Revista Brasil-Europa - Correspondência Euro-Brasileira 139/2 (2012:5)
Prof. Dr. A.A.Bispo, Dr. H. Hülskath (editores) e Conselho Científico
da
Organização de estudos de processos culturais e estudos culturais nas relações internacionais (reg. 1968)
- Academia Brasil-Europa de Ciência da Cultura e da Ciência -

e institutos integrados

© 1989 by ISMPS e.V. © Internet-edição 1998 e anos seguintes © 2012 by ISMPS e.V. Todos os direitos reservados
ISSN 1866-203X - urn:nbn:de:0161-2008020501

Doc. N° 2920


A.B.E.


Momentos do desenvolvimento das reflexões Brasil/Noruega:
Música e Nacionalismo nas suas inserções românticas a partir de Alberto Nepomuceno (1864-1920) I:

Aproximações ao movimento Bach e litúrgico protestante alemão
Heinrich von Herzogenberg (1843-1900) e Christian Capellen (1845-1916)
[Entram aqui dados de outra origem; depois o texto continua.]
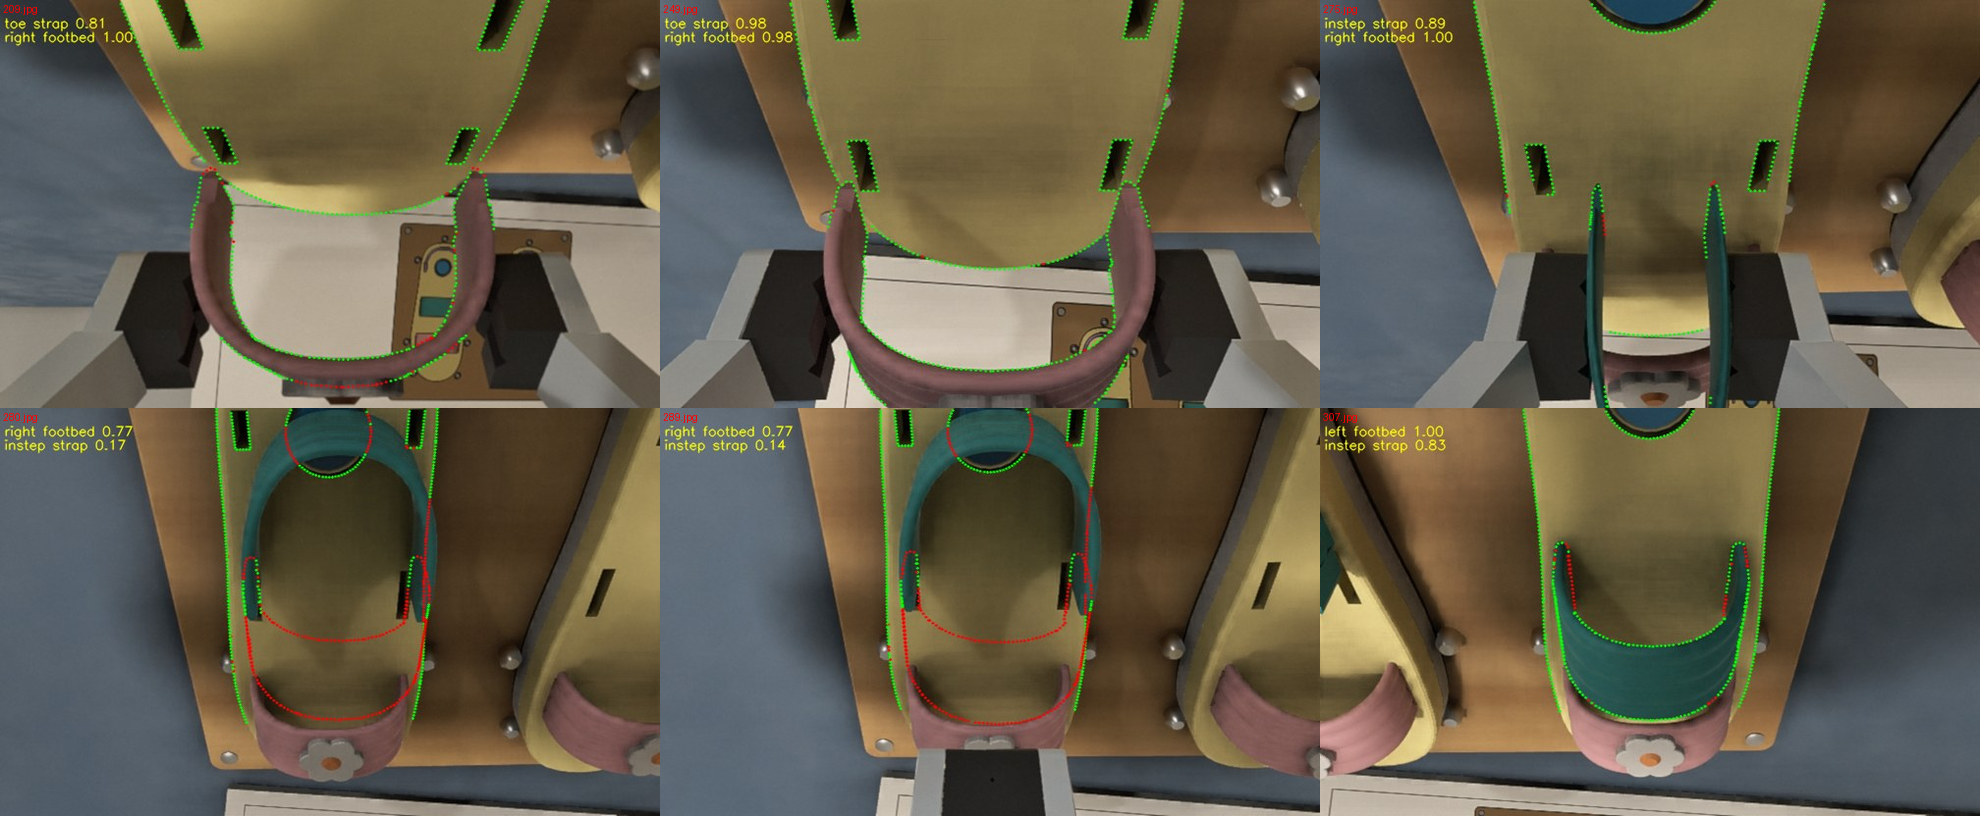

30 anos de encontro-audição dedicado a Alberto Nepomuceno no Conservatório da Cidade de Colonia/Escola de Música da Renânia
pelos cem anos de Heinrich Lindlar (1912-2009). Reflexões em Hellesylt, Møre og Romsdal, sugestiva pela sua atmosfera romântica

 
Alberto Nepomuceno
O primeiro nome que vem à consciência daquele que considere elos culturais entre a Noruega e o Brasil é o de Alberto Nepomuceno (1864-1920), pianista, organista, professor, regente e compositor cearense que ocupa relevante posição na historiografia da música no Brasil. (http://www.revista.brasil-europa.eu/139/Luzes-nordicas.html)

Tendo conhecido a pianista norueguesa Walborg Rendtler Harmanssen Bang durante aulas de aperfeiçoamento em Viena, em 1891, com ela se casou em Christiania, a atual Oslo, em 1893.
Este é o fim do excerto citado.